8,7 (0,87 x 10) + 2,7 (0,06 x 45) + 1,65 [0,037 x (47.100 x 106,53 / 112,1810)]

= 13,05 – 1,45 = 11,6 arrondis à 12 mois.

Un formulaire de calcul est disponible sur le site http://www.formuleclaeys.be.

Cette grille n’a qu’un caractère indicatif, vu qu’elle ne peut en aucun cas se substituer à l’appréciation du tribunal.

4.2.2.2. La convention sur préavis

La loi prévoit (art. 82) que les parties peuvent se mettre d’accord sur la durée du préavis, une fois que le licenciement est notifié. Dès que le travailleur est licencié, l’on présume en effet qu’il a retrouvé sa liberté de négociation. Il peut, sur un pied d’égalité, convenir d’une durée de préavis avec son employeur à ce moment. Toute convention conclue avant le congé est nulle. Il en va de même des accords qui règlent collectivement la durée des préavis s’ils interviennent avant la notification des congés de chacun des travailleurs visés.

Selon le texte de l’article 82, § 3, le processus conventionnel comporte deux phases :

- La notification du congé, la convention ne pouvant être conclue avant que le congé soit donné.

- L’accord donné par le travailleur sur la durée du préavis.

La convention relative au préavis n’est subordonnée au respect d’aucune forme. Elle se forme dès que l’employé marque son accord sur la durée du préavis fixée par l’employeur.

Toutefois, il incombe à l’employeur d’apporter la preuve de cet accord. Celui-ci doit être certain et non équivoque.

La validité de la convention sur préavis est liée à la notification préalable du congé. Il en résulte que toute convention conclue avant que le congé soit donné est frappée de nullité, et ce même si la convention respecte le délai de préavis minimum légal.

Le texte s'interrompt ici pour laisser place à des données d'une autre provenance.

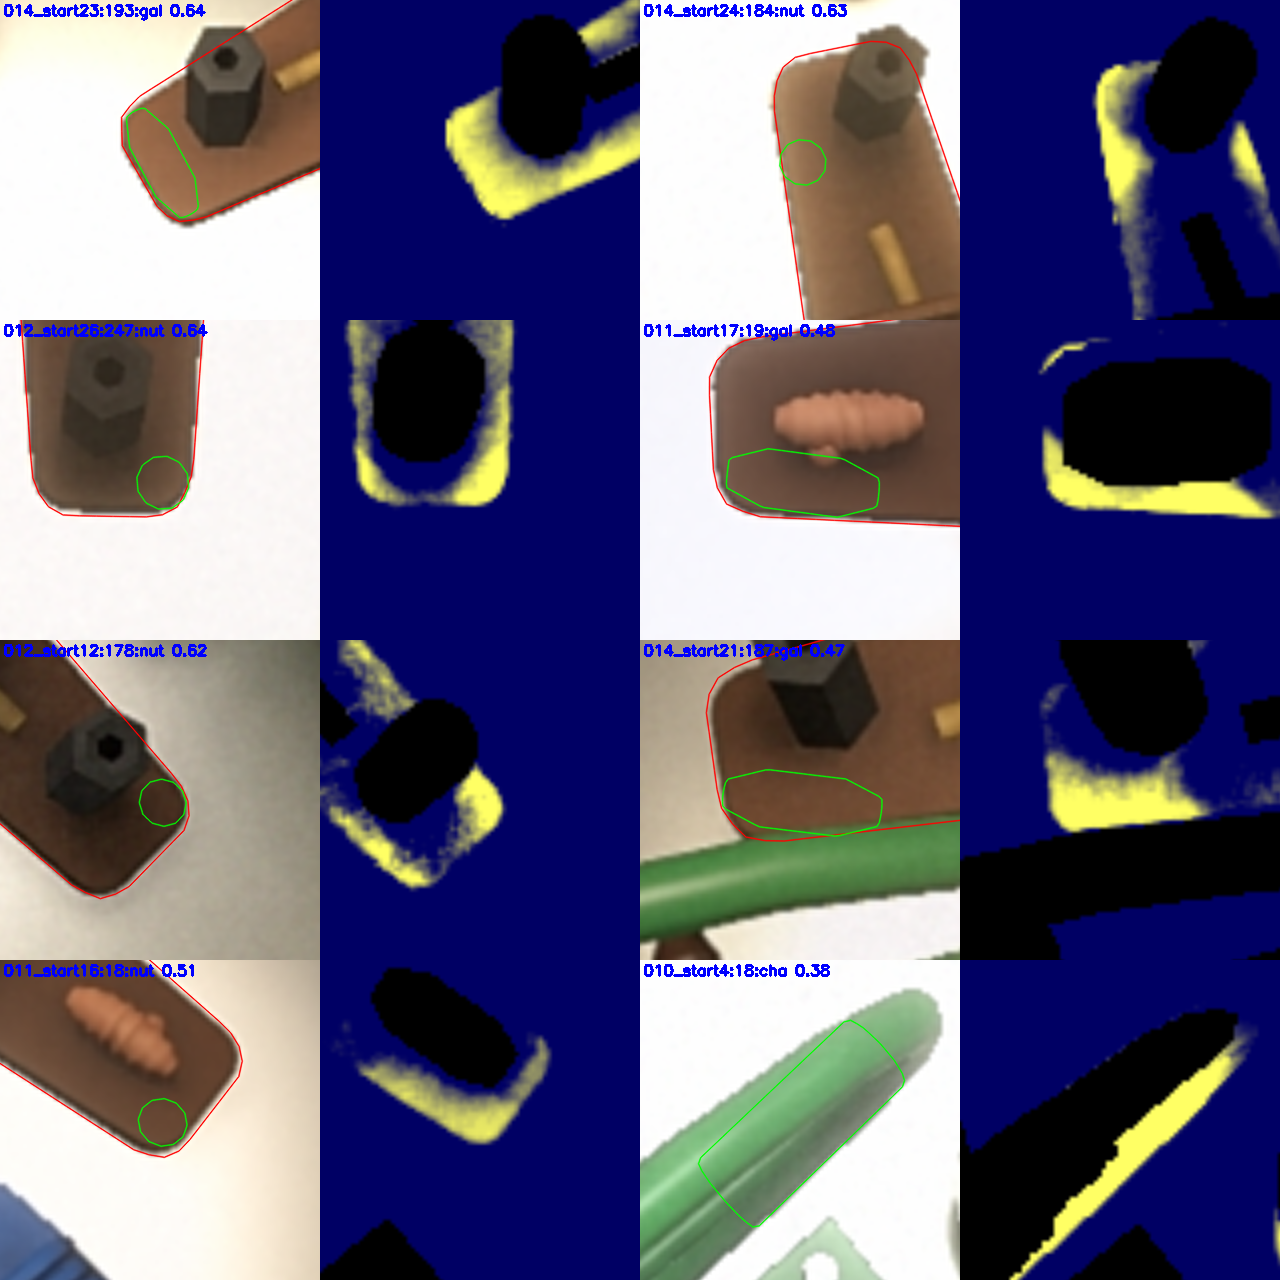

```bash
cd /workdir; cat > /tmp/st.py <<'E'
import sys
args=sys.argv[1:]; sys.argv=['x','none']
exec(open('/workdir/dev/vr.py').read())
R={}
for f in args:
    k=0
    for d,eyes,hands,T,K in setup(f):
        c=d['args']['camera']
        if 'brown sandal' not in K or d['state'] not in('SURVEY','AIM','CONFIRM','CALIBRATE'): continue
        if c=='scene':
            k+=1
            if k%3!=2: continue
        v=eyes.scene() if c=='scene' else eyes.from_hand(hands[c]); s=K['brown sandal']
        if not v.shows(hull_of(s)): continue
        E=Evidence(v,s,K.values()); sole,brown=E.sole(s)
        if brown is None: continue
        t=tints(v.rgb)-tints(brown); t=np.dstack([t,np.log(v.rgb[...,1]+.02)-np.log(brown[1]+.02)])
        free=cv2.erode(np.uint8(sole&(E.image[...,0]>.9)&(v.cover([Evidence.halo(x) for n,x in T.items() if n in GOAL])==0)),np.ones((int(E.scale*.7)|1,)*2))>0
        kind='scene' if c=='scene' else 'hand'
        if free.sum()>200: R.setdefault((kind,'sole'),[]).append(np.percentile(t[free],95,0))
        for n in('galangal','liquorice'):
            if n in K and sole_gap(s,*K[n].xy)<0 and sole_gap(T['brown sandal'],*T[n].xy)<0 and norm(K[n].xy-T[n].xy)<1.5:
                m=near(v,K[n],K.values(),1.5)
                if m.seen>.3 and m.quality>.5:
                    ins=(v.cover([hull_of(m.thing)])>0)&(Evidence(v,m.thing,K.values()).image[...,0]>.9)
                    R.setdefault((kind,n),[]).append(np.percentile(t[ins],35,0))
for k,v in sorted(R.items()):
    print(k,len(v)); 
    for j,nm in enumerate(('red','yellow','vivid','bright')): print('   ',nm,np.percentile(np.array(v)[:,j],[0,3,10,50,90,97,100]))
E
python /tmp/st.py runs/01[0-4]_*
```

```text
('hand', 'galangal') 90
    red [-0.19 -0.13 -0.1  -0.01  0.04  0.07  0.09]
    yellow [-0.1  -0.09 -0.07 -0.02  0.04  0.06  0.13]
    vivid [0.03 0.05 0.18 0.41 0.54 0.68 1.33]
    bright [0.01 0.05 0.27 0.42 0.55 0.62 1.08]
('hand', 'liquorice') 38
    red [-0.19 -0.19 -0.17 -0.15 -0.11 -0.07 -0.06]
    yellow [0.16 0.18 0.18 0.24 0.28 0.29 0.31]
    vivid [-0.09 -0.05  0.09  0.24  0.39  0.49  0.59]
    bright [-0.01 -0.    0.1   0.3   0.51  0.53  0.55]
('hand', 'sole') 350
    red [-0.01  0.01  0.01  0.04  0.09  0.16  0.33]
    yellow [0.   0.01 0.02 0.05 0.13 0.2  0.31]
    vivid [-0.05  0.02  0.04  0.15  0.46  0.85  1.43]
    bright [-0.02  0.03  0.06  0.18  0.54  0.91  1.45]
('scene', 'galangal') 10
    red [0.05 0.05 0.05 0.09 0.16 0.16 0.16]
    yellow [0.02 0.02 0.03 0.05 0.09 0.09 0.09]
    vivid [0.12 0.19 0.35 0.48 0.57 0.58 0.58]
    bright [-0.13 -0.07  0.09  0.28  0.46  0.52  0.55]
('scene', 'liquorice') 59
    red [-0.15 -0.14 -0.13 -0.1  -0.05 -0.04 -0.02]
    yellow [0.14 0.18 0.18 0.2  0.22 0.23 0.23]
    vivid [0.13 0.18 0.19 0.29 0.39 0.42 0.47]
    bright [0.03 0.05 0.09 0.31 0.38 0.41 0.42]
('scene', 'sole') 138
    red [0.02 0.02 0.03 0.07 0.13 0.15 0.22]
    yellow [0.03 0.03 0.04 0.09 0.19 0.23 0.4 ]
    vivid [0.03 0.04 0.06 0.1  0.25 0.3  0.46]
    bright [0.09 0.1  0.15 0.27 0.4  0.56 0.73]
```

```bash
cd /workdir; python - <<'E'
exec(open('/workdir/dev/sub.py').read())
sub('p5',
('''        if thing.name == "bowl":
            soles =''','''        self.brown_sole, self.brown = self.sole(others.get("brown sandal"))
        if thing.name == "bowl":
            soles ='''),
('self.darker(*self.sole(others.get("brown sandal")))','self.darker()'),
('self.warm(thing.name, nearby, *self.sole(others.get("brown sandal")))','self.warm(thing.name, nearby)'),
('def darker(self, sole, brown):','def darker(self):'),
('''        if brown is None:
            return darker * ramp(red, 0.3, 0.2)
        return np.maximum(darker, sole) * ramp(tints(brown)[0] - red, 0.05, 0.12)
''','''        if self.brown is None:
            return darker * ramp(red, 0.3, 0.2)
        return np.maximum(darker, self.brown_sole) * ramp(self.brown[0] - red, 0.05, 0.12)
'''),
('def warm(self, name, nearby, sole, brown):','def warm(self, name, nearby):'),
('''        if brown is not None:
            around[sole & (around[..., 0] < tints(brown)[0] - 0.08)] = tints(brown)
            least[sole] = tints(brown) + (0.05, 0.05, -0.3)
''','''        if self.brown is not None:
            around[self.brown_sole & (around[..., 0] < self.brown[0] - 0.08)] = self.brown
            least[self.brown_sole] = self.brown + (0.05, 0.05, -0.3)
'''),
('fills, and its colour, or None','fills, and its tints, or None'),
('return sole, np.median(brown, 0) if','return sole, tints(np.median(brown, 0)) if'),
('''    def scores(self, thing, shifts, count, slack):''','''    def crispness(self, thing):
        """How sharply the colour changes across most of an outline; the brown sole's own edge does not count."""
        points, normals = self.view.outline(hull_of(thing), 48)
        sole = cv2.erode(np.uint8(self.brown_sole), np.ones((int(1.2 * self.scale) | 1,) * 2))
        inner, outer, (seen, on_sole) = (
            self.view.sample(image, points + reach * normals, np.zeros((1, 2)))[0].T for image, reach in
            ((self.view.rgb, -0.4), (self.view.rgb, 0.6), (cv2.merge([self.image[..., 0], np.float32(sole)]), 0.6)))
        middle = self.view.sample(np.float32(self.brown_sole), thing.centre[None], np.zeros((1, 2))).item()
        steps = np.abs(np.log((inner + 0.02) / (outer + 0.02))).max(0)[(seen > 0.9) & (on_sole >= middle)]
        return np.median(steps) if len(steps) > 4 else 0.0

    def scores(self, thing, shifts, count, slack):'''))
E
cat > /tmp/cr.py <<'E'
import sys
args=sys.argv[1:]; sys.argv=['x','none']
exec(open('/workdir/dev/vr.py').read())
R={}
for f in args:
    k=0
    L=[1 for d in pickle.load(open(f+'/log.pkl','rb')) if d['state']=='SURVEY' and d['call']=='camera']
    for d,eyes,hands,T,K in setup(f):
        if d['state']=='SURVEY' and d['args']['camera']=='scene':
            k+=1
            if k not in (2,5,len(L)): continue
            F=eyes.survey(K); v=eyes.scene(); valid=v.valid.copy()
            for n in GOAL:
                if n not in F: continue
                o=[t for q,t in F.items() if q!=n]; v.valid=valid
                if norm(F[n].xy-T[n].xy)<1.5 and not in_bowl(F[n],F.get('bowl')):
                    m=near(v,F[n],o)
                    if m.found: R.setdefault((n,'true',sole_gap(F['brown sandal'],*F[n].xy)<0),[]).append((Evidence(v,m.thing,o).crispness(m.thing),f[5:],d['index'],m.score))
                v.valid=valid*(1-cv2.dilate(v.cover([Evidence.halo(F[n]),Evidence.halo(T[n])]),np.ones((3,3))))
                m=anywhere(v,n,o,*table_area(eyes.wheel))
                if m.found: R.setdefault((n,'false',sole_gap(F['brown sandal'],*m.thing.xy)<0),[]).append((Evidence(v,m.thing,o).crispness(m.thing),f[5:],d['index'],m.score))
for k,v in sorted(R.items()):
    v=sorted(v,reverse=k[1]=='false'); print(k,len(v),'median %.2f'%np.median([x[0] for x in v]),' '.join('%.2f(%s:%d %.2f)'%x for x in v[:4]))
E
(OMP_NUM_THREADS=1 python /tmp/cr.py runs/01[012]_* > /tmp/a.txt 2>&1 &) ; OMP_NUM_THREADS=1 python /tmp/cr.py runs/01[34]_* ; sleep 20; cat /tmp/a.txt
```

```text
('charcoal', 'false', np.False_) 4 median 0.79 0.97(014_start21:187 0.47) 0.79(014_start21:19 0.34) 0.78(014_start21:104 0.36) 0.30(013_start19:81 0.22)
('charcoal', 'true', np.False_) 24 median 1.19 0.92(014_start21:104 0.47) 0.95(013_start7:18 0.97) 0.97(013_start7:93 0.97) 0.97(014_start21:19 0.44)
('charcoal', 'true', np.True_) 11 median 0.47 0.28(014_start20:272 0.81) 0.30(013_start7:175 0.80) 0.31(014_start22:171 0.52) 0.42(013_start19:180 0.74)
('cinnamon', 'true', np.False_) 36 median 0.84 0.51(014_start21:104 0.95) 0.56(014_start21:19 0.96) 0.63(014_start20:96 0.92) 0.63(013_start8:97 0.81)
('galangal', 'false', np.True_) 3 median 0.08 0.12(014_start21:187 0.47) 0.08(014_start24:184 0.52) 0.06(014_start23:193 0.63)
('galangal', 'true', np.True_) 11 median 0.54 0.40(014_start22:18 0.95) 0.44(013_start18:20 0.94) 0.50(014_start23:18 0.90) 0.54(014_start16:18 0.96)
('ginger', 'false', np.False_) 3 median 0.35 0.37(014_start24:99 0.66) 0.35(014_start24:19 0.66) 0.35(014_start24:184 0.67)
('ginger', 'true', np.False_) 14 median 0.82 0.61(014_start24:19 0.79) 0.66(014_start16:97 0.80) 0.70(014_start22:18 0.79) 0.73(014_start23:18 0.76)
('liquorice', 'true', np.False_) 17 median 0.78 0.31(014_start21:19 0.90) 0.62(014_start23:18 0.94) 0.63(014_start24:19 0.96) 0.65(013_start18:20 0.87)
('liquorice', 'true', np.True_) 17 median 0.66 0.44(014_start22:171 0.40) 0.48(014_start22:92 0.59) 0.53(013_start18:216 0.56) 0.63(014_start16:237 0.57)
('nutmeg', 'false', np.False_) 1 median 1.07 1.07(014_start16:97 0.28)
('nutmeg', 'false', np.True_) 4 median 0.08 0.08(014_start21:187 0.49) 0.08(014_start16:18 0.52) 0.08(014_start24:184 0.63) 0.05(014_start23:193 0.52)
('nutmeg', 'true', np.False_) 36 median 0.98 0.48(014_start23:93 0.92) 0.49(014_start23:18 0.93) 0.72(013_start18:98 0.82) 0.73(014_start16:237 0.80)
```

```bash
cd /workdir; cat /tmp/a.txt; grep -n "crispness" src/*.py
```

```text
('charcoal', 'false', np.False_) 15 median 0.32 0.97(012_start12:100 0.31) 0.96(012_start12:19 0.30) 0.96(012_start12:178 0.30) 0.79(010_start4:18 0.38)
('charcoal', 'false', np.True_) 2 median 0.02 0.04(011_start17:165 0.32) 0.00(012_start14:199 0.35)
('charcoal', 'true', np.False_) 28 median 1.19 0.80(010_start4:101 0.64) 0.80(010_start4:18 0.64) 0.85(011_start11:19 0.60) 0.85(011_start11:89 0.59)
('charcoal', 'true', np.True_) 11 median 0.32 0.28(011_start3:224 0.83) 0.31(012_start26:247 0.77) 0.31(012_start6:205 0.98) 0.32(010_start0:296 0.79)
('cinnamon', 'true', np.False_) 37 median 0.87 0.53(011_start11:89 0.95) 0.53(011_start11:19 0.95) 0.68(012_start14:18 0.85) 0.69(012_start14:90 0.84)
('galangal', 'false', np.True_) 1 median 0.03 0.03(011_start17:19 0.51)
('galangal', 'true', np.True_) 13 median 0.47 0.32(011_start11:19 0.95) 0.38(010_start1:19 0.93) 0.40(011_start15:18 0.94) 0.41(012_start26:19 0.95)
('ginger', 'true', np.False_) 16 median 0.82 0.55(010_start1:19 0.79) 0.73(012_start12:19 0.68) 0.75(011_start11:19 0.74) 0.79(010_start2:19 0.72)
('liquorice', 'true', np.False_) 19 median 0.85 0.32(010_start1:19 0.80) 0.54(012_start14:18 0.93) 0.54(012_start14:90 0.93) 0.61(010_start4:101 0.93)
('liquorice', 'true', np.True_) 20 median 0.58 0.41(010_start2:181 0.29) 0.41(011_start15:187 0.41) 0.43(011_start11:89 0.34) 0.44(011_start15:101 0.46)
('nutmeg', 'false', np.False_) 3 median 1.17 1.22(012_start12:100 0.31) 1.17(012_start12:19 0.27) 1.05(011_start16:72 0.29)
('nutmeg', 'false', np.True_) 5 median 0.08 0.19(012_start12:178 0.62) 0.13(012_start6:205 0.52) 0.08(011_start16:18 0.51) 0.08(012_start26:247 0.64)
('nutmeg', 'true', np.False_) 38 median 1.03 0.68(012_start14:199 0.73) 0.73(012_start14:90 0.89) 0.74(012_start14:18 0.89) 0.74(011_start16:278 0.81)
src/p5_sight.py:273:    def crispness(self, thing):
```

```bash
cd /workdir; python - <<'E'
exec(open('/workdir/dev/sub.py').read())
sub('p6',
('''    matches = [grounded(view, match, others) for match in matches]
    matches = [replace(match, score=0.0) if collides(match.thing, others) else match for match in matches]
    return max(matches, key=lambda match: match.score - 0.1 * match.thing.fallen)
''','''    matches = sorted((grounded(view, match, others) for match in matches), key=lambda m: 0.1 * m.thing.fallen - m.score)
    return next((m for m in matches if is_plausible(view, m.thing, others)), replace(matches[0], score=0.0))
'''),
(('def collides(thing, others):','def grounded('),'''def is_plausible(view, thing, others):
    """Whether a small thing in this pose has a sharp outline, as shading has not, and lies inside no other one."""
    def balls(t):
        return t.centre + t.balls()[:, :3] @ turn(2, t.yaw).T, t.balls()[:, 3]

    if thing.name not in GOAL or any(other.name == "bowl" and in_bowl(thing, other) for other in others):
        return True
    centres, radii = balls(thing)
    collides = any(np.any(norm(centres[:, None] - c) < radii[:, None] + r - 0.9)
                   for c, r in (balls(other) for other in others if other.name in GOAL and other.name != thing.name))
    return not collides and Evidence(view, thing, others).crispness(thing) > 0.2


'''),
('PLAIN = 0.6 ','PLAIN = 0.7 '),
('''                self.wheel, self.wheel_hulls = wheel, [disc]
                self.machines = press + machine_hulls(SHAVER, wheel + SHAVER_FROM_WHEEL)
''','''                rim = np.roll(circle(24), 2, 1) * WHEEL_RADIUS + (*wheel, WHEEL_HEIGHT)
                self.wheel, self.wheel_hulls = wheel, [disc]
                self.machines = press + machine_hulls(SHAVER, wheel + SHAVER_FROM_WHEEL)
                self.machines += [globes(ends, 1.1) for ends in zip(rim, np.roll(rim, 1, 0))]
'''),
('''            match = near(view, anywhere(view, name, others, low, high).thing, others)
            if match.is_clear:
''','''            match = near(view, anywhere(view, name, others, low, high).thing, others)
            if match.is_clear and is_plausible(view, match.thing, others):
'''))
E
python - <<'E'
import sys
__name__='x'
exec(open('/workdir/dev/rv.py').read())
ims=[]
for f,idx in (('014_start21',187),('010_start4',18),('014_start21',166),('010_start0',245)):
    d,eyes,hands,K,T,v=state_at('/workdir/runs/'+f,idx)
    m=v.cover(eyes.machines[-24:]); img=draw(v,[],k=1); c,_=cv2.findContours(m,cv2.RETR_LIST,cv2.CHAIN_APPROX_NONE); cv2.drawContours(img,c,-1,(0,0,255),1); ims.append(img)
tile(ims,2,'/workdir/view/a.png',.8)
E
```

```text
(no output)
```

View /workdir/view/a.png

A défaut d’accord de l’employé, le rôle du juge consistera à apprécier la conformité du préavis notifié par l’employeur au préavis requis, appelé préavis convenable, afin de déterminer le droit de l’employé à une indemnité complémentaire de préavis qui compensera l’insuffisance du préavis notifié.

Dans ce cadre de la négociation, il peut arriver que les parties conviennent d’un préavis inférieur au minimum légal (voire même pas de préavis). Si le travailleur s’inscrit ensuite au

chômage, l’ONEm refusera cependant le bénéfice des allocations de chômage pendant la période couverte par le préavis minimum.

Notons enfin que dans le cas d’employés ayant une rémunération annuelle très élevée (soit plus de 60.654 € en 2010) une convention sur préavis peut être fixée à l’engagement. Il s’agit d’une dérogation exceptionnelle. Cette exception au mécanisme légal doit toutefois respecter le minimum obligatoire (3 mois par tranche de 5 ans d’ancienneté entamée).

4.2.2.3. A défaut d’accord et en cas de contestation du travailleur : recours au Juge

A défaut d’accord des parties sur la durée du préavis, c’est le Juge qui tranche. Il utilisera les critères rappelés ci-dessus et n’est pas lié par les grilles.

S’il constate que le préavis notifié par l’employeur est insuffisant, celui-ci sera redevable d’une indemnité compensatoire de préavis, couvrant la période supplémentaire allouée par le Juge.